The film represents quite a departure for Harryhausen, and not just in the style of animation. ‘Well, it does have a fantasy premise of sorts, but yes, it is basically four women sitting, talking and drinking coffee. No mythological beasts, giant apes, Venusian lizards. No dinosaurs.’

So what is it about?

‘I spent years working with students who thought feminism was just this kind of dreary, dungareed monolith, this thing that happened in the past and was over and done with now. I wanted to find other ways to open up its liveliness and diversity, and its relevance. I spent a year working on a novel about Simone de Beauvoir’s relationship with Nelson Algren, but that was really about learning to imaginatively invest in the material, to make it come alive. And then I saw this Russian film, Chetyre, at the Arnolfini. It has this fabulous opening section with four strangers meeting in a bar and idly talking to each other – and that’s when the whole play came to me in a flash. It takes some counterfactual juggling of biographies, but basically, sheltering from the rain one day, de Beauvoir (Adjani) runs into Mary McCarthy (Hunter), Betty Friedan (Leigh) and Helen Gurley Brown (Polley) in a New York hotel. You have these four amazing women: a French existentialist philosopher; an anti-Stalinist socialist writer and critic; the author of The Feminine Mystique and first president of the National Organization of Women; and the author of Sex and the Single Girl and editor of Cosmopolitan. Four women who don’t know each other, the younger two yet to make their marks, all of them feminists but in profoundly different ways. And in their conversation over coffee, their differences of opinion and their common ground emerges. Second-wave feminism coalesces. It’s like the first consciousness-raising session, hence the title.’
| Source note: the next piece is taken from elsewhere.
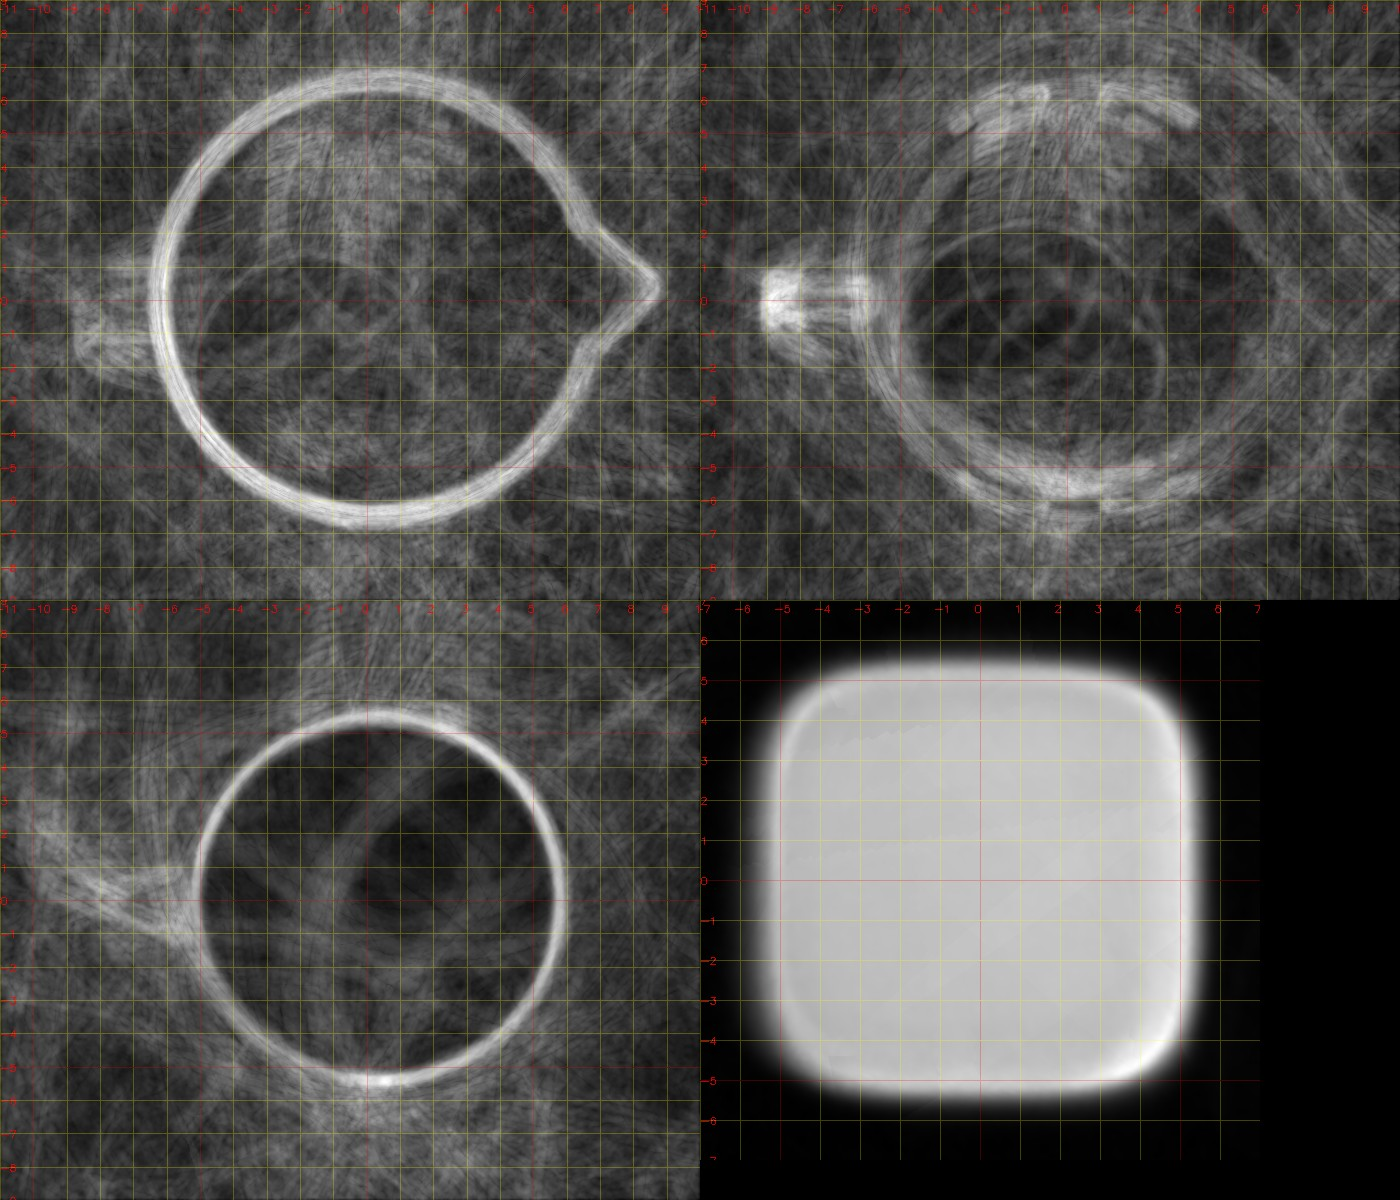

Consciousness Rising premiered at the Tobacco Factory to impressive reviews, and the production toured all around the world. ‘I had a great group of women to work with there, as well. I borrowed a trick from Peter Watkins and gave each of them a huge pile of stuff to read about the women they were playing, about the society and culture in which they grew up. And then we just kept on workshopping until we had transformed my rough script into a play. It’s why they get co-writing credits; there is so much in the play that would not have been there without them. For the film, there was a different kind of workshopping – basically me learning from smart and experienced people how to make this into a movie. We opened it up, added some blokes and a couple of musical daydream/fantasy sequences. It’s the same story, but also a whole other can of fish, kettle of worms, now. I saw an almost finished cut two days ago – no, wait, that was yesterday – and Ray had organised a real surprise for me. He only went and put Joseph Gordon-Levitt singing “Natural Woman” over the end credits!

Kaffeeklatsch of the Titans opens in the spring.

It is not in 3D and does not star Sam Worthington.

13/12/10
This is the last of the old ‘by Jason Wyngarde’ pieces I will post here. It is all rather Mary Sue and doesn’t really work, but I have a fondness for it because when China Miéville posted a version on his old blog back in 2010 a whole bunch of people thought it was real. Go figure. (Actually one bit of it is sort of real only it happened differently. I saw Southland Tales weeks after being in the Venice Beach bookstore, but me and The Rock were both once in the same physical space, just sadly not at the same time, and I did get all excited about it. Same thing happened once with Cory McAbee, more or less, and a hotel in Perth.)